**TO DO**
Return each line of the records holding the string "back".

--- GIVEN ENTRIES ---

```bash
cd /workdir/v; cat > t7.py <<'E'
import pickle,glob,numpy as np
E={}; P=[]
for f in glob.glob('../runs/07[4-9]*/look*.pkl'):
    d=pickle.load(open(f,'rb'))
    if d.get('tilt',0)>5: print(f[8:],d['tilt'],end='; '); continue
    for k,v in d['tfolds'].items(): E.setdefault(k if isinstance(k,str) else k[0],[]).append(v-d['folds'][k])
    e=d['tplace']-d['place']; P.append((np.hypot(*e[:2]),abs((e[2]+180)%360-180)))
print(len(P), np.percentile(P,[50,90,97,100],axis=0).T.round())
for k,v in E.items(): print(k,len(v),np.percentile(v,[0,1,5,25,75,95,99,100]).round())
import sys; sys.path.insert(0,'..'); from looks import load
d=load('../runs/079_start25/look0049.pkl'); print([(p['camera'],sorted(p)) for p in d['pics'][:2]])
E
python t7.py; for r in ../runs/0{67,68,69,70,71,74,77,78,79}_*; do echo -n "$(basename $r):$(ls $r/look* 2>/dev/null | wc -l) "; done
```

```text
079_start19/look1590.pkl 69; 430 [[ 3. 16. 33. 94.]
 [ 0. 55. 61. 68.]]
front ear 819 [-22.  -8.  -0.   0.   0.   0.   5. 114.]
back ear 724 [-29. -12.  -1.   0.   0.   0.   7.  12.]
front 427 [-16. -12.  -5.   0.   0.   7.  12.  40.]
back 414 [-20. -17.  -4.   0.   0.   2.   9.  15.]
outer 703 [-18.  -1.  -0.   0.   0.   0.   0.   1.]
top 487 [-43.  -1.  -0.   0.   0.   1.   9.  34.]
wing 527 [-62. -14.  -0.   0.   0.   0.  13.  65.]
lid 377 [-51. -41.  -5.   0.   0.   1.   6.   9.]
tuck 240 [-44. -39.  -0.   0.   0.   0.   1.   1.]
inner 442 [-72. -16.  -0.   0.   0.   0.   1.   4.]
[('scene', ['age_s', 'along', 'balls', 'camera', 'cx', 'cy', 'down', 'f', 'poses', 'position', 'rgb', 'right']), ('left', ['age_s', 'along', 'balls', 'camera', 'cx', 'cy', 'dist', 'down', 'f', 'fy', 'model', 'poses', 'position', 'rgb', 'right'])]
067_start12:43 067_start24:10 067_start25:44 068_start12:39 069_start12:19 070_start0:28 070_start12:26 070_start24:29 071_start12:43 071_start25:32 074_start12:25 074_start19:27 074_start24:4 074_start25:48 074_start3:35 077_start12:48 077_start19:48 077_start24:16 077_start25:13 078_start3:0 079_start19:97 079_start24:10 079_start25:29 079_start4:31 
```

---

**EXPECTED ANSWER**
back ear 724 [-29. -12.  -1.   0.   0.   0.   7.  12.]
back 414 [-20. -17.  -4.   0.   0.   2.   9.  15.]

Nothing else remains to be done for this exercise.